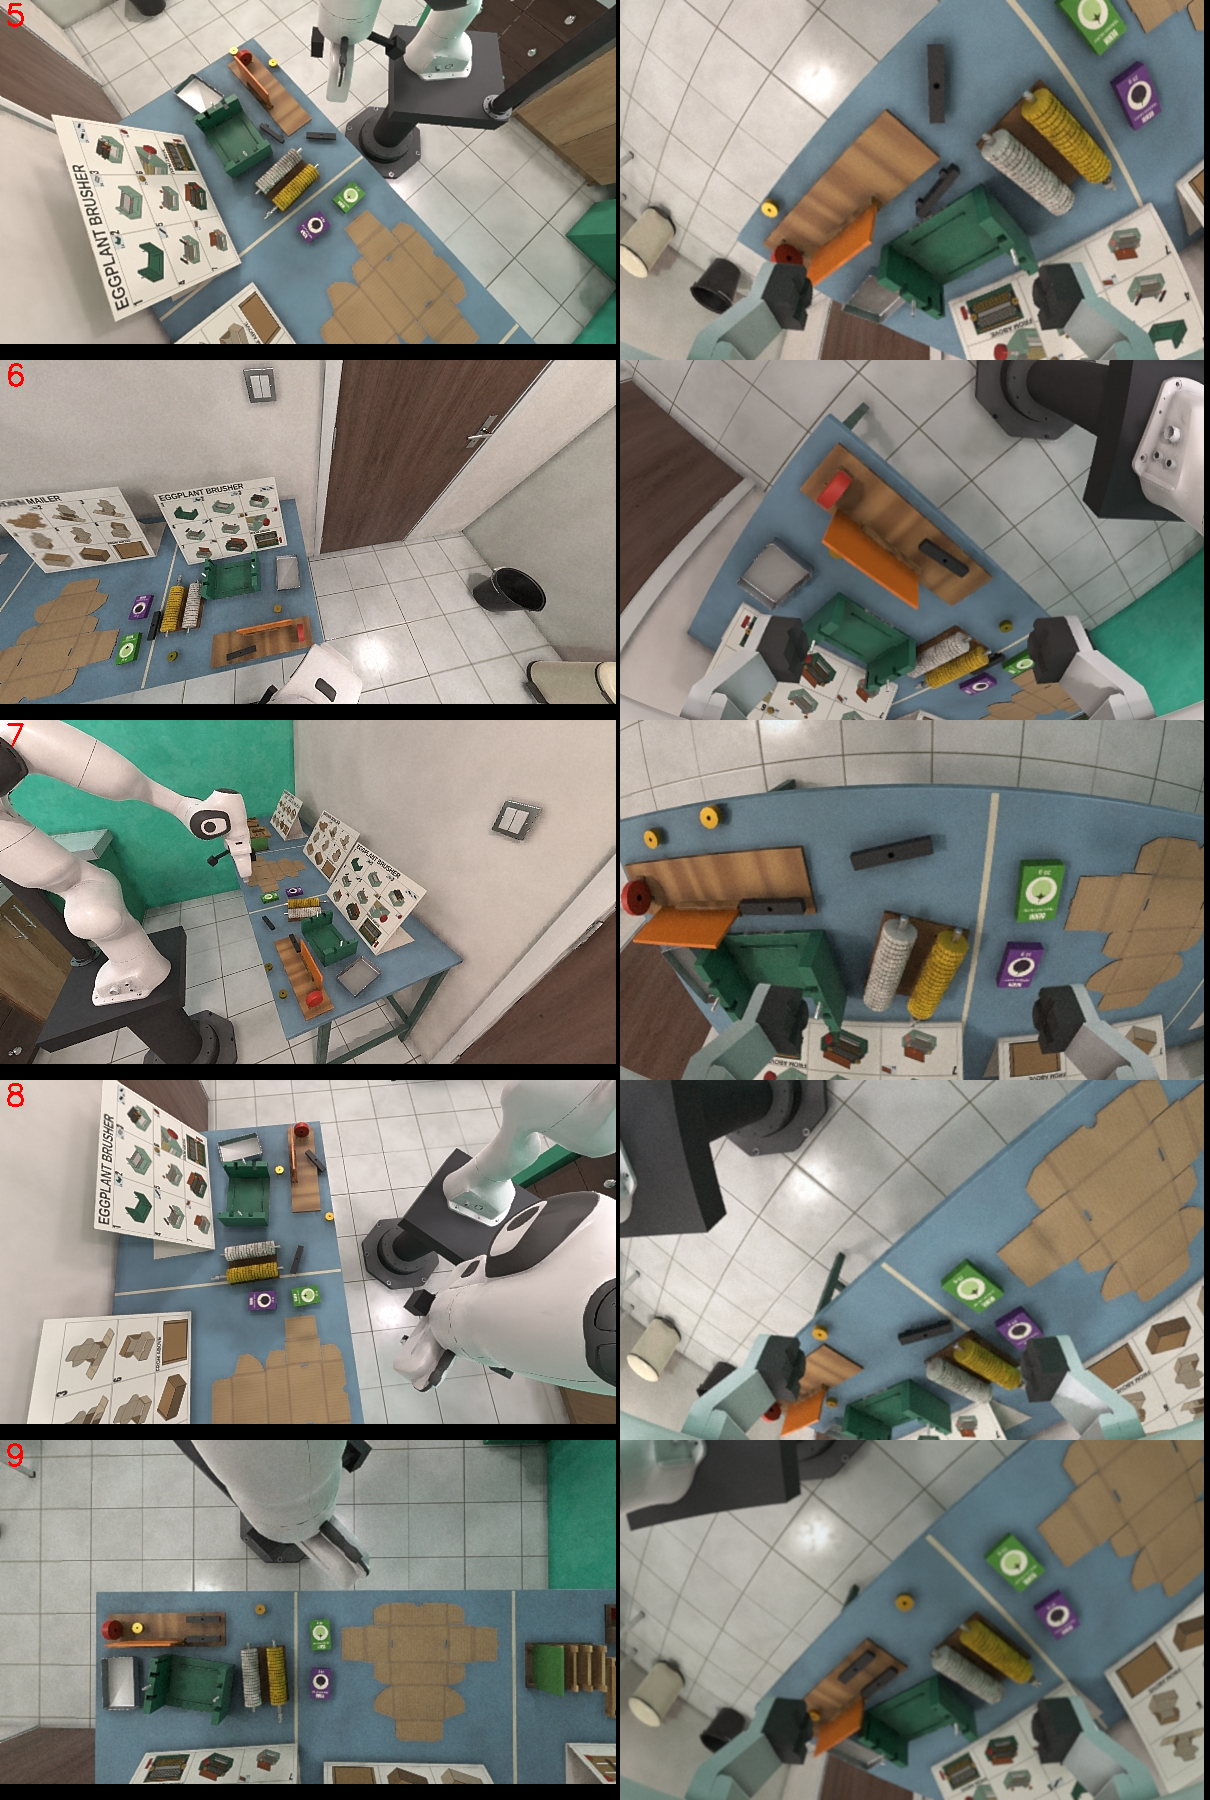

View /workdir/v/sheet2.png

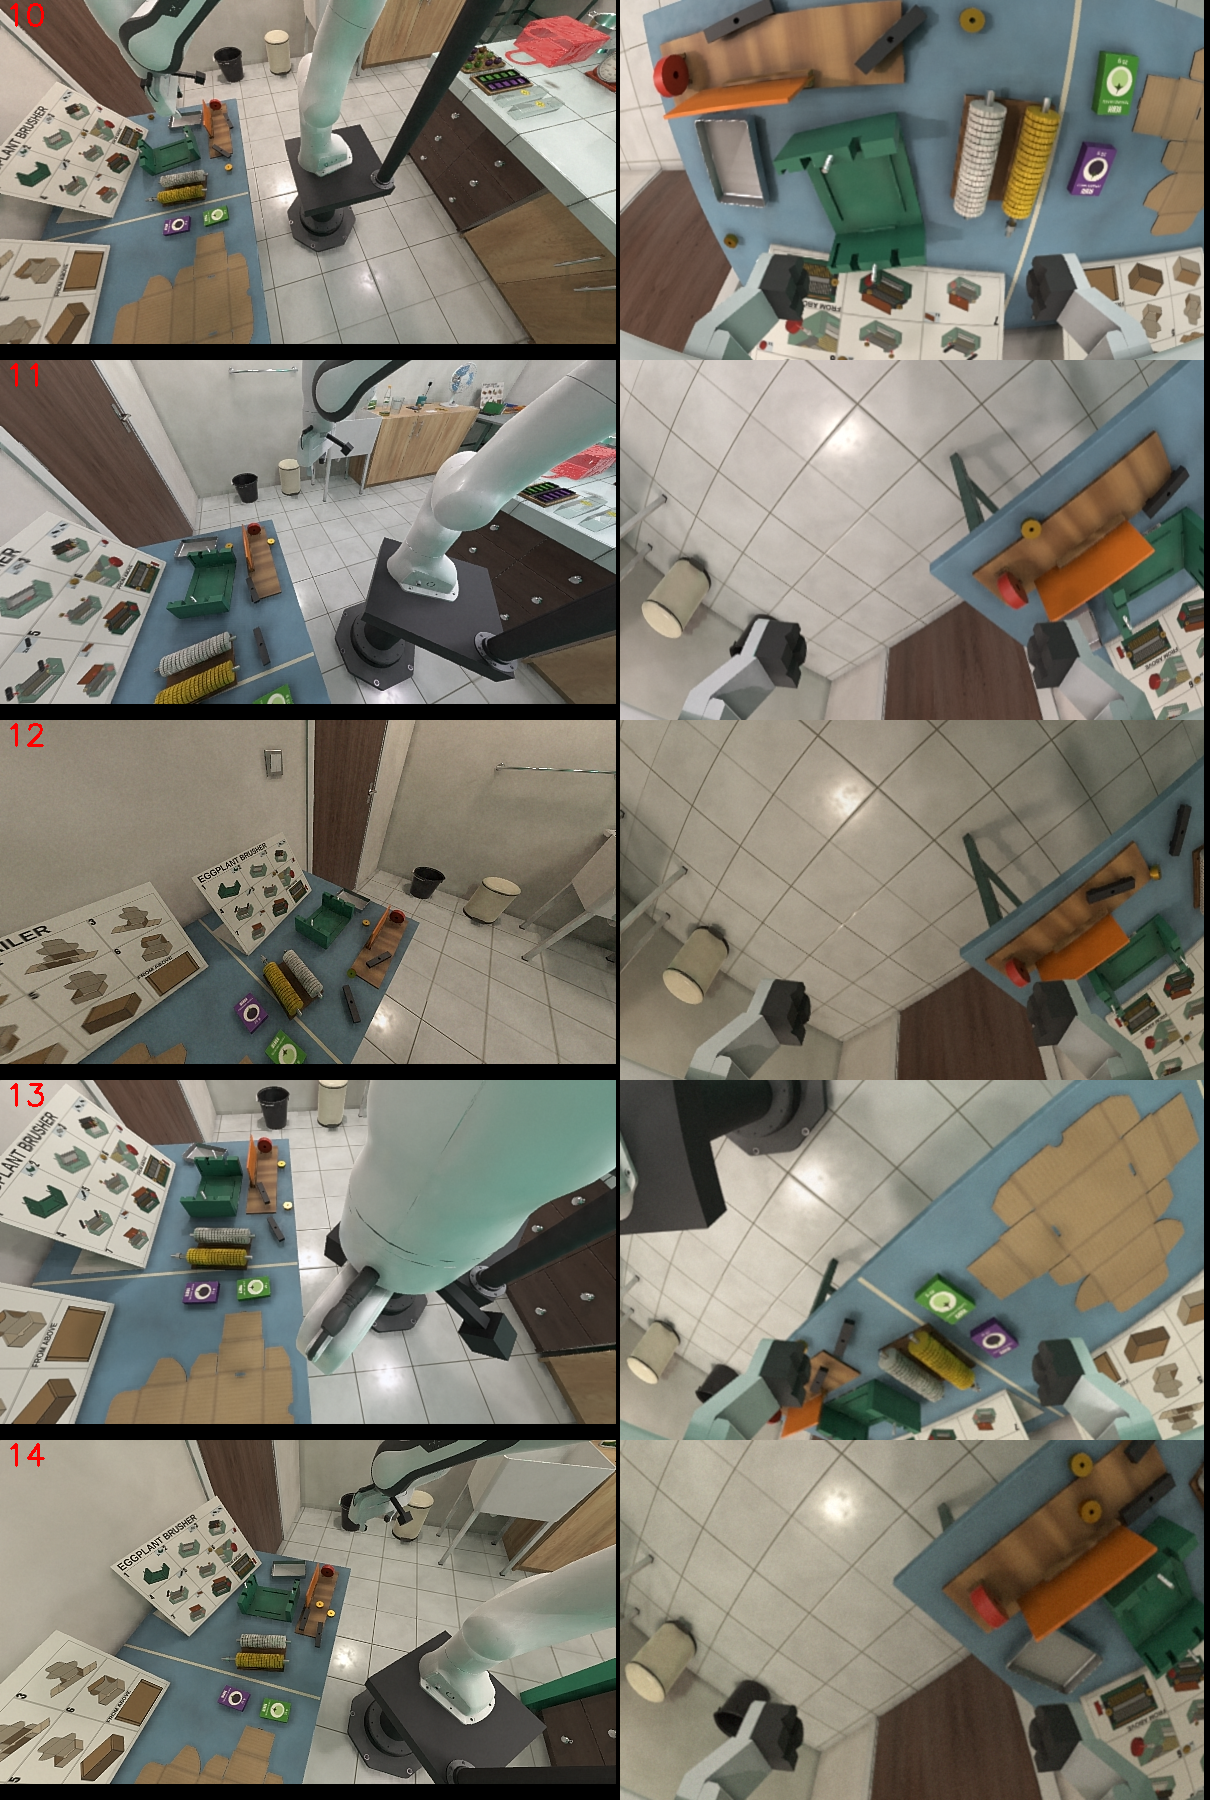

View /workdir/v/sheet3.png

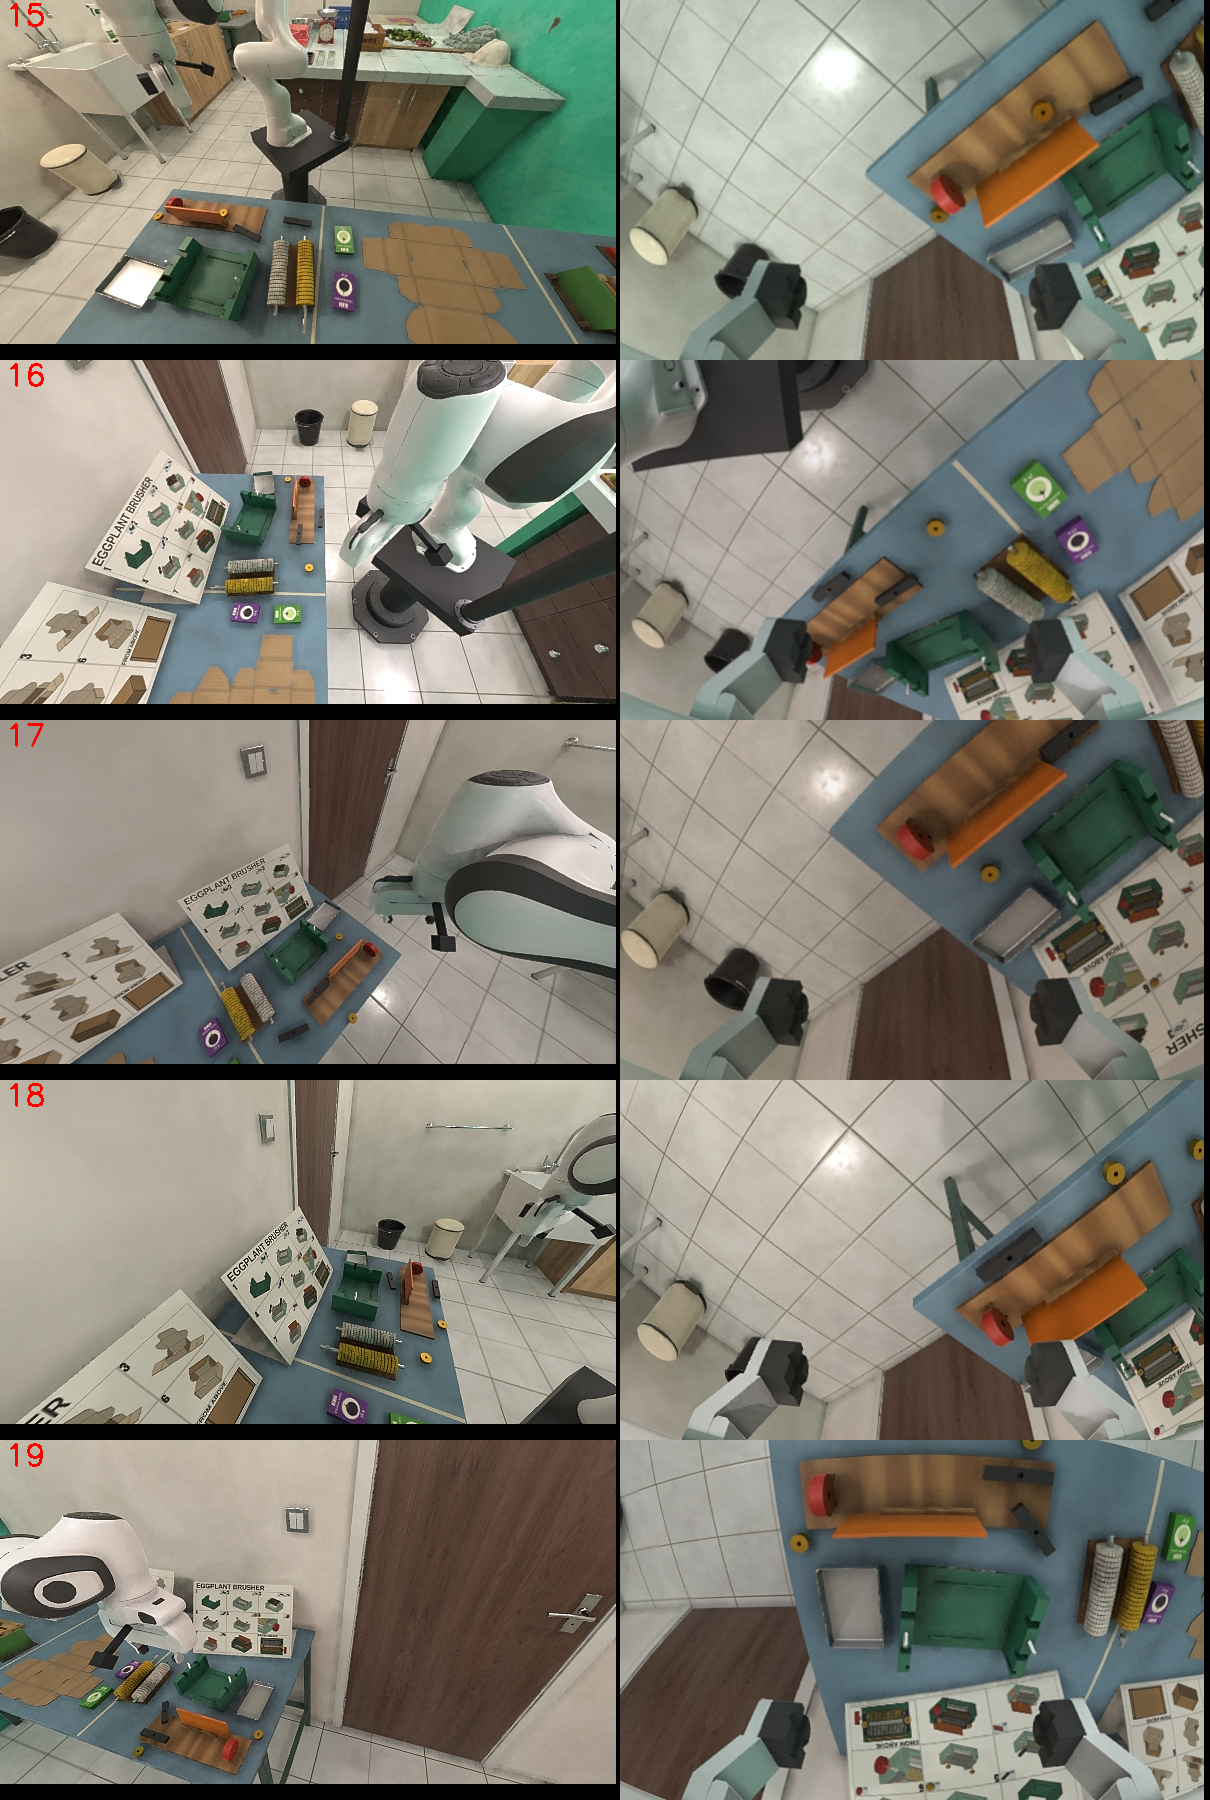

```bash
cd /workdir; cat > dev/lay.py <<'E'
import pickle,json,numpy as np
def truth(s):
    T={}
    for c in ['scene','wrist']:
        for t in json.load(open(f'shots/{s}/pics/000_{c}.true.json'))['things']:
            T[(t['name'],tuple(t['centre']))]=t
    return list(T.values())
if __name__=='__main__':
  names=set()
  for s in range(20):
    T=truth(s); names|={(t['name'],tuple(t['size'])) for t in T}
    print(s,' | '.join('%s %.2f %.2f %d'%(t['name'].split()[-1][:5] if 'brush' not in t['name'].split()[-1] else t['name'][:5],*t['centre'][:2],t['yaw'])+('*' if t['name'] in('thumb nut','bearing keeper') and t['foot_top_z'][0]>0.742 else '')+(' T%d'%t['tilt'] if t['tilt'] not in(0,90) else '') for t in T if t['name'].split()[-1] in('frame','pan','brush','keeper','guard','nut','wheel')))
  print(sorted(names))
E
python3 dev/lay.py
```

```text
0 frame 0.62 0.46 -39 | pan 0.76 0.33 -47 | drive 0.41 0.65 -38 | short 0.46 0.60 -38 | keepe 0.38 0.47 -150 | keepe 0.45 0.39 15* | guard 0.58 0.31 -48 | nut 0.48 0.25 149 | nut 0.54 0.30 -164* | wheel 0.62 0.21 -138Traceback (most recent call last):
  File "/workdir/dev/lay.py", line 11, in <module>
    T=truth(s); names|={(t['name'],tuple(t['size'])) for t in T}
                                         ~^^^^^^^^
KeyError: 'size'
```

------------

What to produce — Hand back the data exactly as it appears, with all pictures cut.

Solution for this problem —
View /workdir/v/sheet2.png


View /workdir/v/sheet3.png


```bash
cd /workdir; cat > dev/lay.py <<'E'
import pickle,json,numpy as np
def truth(s):
    T={}
    for c in ['scene','wrist']:
        for t in json.load(open(f'shots/{s}/pics/000_{c}.true.json'))['things']:
            T[(t['name'],tuple(t['centre']))]=t
    return list(T.values())
if __name__=='__main__':
  names=set()
  for s in range(20):
    T=truth(s); names|={(t['name'],tuple(t['size'])) for t in T}
    print(s,' | '.join('%s %.2f %.2f %d'%(t['name'].split()[-1][:5] if 'brush' not in t['name'].split()[-1] else t['name'][:5],*t['centre'][:2],t['yaw'])+('*' if t['name'] in('thumb nut','bearing keeper') and t['foot_top_z'][0]>0.742 else '')+(' T%d'%t['tilt'] if t['tilt'] not in(0,90) else '') for t in T if t['name'].split()[-1] in('frame','pan','brush','keeper','guard','nut','wheel')))
  print(sorted(names))
E
python3 dev/lay.py
```

```text
0 frame 0.62 0.46 -39 | pan 0.76 0.33 -47 | drive 0.41 0.65 -38 | short 0.46 0.60 -38 | keepe 0.38 0.47 -150 | keepe 0.45 0.39 15* | guard 0.58 0.31 -48 | nut 0.48 0.25 149 | nut 0.54 0.30 -164* | wheel 0.62 0.21 -138Traceback (most recent call last):
  File "/workdir/dev/lay.py", line 11, in <module>
    T=truth(s); names|={(t['name'],tuple(t['size'])) for t in T}
                                         ~^^^^^^^^
KeyError: 'size'
```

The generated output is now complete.